The data about the intense demand at small worksites overlaps with another reality that became clear during the pandemic: Ridership data for transit agencies nationally, including Sound Transit and Metro, showed that that people in working-class communities and communities with high BIPOC populations continued to ride, or returned more quickly to transit, during the COVID-19 crisis.

I’m tying these two blocs of commuters together—those who work at small businesses and low-income and essential workers—because it reveals a strategy that could bring public transportation back to the forefront of our city vision, even as hybrid work models in the corporate world seem poised to undermine it. The strategy: Investing in public policy that brings transit to those who want it most.

“One of the most immediate actions we can take to address transportation inequities,” says Commute Seattle’s longtime program manager Nick Abel, “is offering transit opportunities to essential employees.”

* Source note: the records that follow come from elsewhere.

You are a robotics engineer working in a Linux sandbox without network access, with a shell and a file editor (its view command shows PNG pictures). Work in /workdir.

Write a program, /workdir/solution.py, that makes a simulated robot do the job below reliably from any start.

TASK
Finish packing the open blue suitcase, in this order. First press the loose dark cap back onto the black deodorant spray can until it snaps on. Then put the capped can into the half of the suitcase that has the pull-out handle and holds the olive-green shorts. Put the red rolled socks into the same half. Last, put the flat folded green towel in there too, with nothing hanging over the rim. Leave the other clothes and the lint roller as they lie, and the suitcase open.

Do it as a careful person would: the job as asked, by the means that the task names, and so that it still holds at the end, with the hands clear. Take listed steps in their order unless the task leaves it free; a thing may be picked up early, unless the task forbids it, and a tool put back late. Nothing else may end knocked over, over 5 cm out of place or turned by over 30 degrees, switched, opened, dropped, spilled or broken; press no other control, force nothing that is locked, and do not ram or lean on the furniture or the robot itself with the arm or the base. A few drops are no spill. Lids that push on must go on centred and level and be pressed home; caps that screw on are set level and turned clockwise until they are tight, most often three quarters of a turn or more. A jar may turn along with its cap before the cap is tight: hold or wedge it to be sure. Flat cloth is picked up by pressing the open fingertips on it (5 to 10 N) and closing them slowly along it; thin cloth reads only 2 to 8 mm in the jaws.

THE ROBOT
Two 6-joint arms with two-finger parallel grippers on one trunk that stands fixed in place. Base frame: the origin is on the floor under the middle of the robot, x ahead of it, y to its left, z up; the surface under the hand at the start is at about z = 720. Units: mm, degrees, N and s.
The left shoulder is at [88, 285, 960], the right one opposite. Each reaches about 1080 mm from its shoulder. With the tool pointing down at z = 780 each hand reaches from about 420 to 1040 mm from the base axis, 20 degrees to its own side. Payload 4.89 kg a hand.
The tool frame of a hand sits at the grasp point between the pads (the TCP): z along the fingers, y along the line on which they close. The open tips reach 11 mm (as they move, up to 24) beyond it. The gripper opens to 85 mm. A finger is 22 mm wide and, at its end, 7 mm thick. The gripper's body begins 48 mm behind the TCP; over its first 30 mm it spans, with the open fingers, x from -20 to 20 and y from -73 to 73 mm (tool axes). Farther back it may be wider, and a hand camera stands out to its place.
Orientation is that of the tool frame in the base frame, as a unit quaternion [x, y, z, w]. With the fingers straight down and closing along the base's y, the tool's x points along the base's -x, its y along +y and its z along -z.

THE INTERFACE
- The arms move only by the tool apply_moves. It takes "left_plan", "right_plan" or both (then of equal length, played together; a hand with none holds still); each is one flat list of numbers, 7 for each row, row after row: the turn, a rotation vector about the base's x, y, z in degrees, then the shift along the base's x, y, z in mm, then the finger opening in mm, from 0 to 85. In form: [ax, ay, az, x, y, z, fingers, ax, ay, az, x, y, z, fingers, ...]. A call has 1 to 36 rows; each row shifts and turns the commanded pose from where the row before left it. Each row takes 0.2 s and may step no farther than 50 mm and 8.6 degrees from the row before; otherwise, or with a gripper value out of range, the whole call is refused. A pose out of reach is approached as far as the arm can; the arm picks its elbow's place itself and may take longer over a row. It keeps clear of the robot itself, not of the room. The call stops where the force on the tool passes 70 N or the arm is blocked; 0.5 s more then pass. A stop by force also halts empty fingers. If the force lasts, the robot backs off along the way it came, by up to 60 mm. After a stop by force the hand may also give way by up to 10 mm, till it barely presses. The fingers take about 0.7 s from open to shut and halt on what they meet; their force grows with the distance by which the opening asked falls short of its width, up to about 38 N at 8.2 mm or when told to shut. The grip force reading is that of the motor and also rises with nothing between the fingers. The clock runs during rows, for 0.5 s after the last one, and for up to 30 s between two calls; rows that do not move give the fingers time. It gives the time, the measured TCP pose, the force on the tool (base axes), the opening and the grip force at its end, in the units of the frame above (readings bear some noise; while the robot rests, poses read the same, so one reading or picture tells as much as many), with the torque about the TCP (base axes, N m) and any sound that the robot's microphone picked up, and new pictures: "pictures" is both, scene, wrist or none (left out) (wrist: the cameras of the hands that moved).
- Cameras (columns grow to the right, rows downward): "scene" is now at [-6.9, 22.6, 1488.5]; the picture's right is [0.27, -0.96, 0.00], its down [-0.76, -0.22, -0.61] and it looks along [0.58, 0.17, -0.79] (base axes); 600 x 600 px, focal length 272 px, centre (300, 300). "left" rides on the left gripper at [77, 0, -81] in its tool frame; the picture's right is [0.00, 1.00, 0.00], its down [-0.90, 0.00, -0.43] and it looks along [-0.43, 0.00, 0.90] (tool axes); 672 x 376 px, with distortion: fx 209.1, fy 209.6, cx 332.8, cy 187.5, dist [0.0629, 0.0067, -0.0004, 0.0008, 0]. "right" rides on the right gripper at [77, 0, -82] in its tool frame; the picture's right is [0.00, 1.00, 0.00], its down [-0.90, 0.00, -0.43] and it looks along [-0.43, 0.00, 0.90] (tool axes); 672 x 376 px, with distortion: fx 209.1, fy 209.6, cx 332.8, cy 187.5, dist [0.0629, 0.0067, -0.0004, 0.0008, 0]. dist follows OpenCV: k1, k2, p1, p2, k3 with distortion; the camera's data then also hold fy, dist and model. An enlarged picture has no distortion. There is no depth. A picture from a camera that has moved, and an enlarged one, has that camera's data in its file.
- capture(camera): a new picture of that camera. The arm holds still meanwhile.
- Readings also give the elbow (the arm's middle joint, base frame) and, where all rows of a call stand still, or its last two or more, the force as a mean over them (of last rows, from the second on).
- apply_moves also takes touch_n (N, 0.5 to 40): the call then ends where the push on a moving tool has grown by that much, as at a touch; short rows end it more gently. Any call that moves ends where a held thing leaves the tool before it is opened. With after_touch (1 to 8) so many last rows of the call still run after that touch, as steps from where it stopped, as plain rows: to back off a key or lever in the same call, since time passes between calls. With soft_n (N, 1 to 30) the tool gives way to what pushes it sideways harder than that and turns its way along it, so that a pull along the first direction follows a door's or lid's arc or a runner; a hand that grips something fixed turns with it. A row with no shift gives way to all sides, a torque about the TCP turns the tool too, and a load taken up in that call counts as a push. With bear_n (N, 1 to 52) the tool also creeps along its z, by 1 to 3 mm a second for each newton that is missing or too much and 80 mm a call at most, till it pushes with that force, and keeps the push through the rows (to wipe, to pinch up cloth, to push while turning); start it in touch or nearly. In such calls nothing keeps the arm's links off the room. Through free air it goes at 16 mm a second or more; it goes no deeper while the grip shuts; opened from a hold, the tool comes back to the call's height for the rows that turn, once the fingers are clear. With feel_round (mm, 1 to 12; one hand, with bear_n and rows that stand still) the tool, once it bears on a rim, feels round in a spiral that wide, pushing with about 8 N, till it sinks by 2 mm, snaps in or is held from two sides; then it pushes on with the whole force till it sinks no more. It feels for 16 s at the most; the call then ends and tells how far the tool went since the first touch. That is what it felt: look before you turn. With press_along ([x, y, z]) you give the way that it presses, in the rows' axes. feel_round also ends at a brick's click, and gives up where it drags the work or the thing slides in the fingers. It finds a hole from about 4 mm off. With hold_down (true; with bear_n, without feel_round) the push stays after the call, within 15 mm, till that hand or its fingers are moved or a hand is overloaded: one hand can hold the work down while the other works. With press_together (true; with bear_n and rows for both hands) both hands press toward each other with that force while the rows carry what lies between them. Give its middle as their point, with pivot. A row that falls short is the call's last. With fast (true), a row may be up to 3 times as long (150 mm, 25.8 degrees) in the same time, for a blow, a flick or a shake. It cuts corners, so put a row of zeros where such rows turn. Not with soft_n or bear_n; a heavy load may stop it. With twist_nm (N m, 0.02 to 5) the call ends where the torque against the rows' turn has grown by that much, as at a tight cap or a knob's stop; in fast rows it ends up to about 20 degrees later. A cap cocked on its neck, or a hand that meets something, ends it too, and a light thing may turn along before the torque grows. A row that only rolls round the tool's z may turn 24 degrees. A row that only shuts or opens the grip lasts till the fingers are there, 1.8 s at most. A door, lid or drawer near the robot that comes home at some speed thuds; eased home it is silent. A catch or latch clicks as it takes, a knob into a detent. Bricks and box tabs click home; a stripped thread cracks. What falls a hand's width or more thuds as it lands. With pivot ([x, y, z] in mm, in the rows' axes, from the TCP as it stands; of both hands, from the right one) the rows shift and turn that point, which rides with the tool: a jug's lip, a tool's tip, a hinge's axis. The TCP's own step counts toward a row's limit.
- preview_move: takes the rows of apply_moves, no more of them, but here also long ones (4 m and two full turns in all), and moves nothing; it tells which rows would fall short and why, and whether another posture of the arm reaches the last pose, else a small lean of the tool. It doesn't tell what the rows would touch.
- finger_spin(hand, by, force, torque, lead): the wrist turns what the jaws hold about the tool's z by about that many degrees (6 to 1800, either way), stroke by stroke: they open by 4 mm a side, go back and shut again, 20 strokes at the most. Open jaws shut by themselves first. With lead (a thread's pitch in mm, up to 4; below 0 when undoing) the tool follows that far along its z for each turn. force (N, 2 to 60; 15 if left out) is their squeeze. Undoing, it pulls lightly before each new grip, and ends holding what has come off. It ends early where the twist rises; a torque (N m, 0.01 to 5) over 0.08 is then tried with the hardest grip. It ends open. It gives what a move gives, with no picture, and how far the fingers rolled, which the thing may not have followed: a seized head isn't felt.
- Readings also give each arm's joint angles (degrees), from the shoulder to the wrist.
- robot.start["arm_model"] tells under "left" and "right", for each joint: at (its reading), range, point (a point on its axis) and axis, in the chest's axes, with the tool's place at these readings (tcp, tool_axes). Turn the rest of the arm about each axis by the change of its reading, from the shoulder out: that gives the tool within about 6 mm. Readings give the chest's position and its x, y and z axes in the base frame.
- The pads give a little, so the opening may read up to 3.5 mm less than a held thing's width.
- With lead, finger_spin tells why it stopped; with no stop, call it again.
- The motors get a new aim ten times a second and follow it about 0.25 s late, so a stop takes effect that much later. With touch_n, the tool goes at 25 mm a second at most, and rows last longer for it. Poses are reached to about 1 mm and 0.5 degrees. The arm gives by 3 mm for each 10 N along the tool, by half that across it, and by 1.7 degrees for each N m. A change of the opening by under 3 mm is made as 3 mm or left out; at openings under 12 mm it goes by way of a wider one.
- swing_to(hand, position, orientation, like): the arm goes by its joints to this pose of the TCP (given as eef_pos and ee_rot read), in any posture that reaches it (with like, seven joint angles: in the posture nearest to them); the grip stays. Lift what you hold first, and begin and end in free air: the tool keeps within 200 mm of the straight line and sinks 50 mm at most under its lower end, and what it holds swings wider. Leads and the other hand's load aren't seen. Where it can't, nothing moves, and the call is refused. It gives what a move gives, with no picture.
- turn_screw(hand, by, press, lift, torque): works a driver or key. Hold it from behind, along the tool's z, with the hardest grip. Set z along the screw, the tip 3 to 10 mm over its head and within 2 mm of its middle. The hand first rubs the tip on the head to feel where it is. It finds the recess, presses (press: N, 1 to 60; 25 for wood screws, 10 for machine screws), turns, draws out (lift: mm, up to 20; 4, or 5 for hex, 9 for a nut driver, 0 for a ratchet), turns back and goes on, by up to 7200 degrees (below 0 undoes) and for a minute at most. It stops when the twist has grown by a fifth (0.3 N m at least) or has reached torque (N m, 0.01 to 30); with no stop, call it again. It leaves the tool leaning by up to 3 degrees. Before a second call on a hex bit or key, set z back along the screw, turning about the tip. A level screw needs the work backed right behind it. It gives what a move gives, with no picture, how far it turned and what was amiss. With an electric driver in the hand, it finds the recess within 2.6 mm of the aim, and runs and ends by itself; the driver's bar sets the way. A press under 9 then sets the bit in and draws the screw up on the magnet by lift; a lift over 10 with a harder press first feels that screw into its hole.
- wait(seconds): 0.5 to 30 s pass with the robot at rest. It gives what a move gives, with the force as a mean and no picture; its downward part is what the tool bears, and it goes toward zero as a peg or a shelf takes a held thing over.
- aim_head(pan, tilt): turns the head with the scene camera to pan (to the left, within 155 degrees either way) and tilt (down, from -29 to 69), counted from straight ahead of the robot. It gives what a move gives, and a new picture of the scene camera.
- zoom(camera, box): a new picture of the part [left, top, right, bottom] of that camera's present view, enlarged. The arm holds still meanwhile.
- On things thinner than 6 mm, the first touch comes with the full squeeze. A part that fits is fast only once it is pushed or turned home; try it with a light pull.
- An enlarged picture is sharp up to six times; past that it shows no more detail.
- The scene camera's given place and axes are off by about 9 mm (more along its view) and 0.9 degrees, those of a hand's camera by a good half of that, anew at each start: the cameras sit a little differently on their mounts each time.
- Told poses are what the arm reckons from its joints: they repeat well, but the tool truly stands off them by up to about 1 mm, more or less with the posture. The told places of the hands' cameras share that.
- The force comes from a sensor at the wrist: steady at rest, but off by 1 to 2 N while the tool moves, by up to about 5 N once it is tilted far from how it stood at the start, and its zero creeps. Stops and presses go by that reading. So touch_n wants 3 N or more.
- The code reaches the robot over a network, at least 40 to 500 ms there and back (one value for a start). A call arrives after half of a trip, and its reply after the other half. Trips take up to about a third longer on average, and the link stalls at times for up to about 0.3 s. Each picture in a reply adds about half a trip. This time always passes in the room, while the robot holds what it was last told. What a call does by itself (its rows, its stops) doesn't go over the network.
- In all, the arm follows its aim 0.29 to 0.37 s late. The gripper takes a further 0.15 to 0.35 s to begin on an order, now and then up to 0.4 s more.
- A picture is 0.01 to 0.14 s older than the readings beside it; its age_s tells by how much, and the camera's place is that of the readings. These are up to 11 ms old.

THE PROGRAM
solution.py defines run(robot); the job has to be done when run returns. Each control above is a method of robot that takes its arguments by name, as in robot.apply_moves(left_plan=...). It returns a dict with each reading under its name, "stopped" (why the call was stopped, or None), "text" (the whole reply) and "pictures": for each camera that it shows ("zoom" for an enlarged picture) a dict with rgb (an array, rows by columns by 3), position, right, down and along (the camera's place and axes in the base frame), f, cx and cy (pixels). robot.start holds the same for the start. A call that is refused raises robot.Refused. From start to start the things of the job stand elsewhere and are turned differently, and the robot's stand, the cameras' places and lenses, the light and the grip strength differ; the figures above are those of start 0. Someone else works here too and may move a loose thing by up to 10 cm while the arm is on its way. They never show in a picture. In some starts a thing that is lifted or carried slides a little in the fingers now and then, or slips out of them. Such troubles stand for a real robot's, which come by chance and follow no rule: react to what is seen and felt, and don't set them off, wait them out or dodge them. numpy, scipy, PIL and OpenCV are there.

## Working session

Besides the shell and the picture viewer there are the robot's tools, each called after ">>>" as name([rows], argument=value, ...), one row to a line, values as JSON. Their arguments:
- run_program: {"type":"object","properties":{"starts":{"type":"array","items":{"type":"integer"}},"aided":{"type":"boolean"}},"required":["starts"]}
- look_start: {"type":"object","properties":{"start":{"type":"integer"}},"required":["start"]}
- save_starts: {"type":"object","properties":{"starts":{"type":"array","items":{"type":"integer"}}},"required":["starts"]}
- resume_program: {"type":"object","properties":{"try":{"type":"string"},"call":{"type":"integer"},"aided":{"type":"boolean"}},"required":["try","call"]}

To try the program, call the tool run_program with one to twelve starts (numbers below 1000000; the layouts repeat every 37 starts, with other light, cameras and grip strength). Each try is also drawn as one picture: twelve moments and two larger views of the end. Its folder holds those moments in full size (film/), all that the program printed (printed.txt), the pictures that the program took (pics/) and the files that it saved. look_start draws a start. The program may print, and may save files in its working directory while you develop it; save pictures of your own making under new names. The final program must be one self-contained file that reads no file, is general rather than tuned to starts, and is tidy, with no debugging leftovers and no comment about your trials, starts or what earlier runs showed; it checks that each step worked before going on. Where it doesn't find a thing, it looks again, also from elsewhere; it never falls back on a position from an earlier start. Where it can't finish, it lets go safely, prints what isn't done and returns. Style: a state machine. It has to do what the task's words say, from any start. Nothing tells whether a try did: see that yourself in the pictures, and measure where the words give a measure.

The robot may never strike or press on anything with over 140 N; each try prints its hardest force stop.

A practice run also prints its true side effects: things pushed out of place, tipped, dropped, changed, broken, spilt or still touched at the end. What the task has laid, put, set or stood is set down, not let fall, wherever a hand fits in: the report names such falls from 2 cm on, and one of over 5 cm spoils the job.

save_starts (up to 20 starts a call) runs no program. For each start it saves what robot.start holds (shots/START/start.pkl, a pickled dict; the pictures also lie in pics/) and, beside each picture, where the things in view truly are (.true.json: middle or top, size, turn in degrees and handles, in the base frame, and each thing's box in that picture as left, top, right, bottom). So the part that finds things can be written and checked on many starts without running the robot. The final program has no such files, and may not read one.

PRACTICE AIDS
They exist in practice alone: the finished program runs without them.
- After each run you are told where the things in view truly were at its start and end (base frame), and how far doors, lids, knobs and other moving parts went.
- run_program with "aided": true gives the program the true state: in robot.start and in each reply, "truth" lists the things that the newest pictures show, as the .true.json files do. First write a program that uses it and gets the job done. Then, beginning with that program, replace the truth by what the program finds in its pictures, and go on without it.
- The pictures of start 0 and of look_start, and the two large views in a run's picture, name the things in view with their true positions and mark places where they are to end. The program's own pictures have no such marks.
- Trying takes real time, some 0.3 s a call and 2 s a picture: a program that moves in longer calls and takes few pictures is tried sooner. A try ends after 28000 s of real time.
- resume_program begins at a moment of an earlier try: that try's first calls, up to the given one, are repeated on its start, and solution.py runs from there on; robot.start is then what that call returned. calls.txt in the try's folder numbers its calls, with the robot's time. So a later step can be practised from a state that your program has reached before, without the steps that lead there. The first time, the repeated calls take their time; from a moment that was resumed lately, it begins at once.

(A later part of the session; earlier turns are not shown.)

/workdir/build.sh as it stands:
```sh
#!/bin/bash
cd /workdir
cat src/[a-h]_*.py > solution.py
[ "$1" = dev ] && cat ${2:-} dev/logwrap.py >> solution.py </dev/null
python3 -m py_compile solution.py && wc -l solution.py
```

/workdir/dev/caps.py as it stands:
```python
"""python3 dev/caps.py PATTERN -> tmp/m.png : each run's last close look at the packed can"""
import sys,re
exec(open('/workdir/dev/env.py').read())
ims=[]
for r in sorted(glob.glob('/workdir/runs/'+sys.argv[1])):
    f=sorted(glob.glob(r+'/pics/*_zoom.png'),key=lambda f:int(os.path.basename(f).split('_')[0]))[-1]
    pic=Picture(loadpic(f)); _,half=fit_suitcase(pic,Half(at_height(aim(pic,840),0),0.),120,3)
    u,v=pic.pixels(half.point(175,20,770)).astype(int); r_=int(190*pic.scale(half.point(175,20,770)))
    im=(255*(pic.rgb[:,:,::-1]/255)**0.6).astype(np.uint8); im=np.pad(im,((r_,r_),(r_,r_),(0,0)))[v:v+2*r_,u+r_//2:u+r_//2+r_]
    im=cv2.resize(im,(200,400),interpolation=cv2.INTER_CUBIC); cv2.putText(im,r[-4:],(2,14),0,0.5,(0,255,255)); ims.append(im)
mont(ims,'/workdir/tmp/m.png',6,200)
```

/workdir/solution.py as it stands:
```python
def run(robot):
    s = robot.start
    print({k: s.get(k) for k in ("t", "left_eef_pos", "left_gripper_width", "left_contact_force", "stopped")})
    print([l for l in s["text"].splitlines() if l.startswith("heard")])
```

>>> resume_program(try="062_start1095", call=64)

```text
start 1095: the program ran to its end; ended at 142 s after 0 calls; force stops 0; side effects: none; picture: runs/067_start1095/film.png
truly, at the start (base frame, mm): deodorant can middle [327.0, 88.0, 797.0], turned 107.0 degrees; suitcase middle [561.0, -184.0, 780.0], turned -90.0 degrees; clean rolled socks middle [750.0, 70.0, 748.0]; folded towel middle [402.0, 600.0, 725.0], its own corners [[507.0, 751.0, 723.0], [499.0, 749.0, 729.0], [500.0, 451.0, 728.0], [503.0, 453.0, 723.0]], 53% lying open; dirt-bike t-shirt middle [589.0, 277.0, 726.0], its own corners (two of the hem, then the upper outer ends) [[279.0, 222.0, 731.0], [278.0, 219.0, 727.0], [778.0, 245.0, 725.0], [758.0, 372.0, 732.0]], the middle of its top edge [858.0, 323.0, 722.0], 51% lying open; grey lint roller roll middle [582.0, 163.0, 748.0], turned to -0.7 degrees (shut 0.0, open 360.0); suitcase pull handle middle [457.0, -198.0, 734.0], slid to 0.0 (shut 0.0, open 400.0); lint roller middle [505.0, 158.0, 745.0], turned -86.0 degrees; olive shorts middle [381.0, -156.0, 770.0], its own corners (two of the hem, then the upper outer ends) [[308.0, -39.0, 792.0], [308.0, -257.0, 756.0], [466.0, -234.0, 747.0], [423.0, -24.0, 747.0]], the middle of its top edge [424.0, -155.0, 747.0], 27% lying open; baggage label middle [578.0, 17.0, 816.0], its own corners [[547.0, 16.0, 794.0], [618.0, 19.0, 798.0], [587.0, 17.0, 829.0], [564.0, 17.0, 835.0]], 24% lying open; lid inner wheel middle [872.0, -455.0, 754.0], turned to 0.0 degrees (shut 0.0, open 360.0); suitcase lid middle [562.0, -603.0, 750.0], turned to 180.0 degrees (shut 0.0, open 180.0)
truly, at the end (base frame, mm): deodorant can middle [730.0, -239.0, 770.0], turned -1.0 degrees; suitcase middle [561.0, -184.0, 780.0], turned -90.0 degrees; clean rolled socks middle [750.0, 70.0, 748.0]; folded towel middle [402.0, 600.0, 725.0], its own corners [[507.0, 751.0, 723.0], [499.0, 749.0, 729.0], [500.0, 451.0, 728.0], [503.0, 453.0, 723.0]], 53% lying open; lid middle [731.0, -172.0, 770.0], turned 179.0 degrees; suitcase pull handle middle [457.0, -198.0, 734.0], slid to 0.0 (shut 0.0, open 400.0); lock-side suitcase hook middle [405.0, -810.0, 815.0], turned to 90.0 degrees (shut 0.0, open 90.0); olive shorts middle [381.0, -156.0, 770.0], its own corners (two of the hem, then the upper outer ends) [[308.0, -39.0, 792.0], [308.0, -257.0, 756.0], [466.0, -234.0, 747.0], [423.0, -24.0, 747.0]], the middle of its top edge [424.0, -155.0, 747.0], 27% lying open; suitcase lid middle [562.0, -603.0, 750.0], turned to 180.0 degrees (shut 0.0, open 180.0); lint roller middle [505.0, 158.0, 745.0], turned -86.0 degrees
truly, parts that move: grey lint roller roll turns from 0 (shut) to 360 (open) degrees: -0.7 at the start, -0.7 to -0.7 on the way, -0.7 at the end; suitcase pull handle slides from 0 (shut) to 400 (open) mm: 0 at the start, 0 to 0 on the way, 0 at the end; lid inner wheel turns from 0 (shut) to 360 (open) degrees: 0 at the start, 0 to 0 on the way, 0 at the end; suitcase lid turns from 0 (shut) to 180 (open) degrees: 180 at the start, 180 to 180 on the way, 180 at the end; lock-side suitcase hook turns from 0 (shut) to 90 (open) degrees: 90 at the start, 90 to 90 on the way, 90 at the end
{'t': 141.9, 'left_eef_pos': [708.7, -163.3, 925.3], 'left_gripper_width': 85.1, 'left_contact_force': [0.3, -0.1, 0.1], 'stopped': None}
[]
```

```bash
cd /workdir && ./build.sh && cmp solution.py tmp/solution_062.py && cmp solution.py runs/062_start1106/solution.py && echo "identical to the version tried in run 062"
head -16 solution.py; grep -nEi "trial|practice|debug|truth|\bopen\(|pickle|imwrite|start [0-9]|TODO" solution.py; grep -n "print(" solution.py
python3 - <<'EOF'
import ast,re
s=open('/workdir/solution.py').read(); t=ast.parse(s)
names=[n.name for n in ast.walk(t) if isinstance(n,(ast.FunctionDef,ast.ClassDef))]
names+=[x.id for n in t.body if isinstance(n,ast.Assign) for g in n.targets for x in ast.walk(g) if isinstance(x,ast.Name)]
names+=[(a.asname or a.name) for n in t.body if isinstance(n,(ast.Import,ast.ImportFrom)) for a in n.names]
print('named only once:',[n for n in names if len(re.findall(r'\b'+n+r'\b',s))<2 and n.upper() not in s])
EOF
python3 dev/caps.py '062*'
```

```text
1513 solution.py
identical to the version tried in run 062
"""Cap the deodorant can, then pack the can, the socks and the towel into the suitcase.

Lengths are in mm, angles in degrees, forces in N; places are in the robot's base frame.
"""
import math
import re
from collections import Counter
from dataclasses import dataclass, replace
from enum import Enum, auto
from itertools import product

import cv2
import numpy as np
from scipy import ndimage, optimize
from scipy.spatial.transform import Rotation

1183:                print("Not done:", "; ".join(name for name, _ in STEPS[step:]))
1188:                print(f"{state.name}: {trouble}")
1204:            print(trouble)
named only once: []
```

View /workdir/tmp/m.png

Of course, subsidizing transit—or providing free transit— for 200,000 workers costs money. The good news is: Big employers are already paying. Sound Transit, for example, received about half its fare revenues from employer business accounts—more than $48 million of the $97 million the agency received in farebox revenue in 2019.

Given that status quo, given the environmental and city planning pluses of getting more people on transit, and given the unmet demand, it would make sense to replace this private cost with a broader, progressive business tax (smaller businesses pay less) to cover both the current cost at big companies and the cost to bring in new riders from small businesses.

Josh@publicola.com

Editor’s note: Columnist Josh Feit is an employee of Sound Transit, the regional transit agency. His views do not represent the agency’s.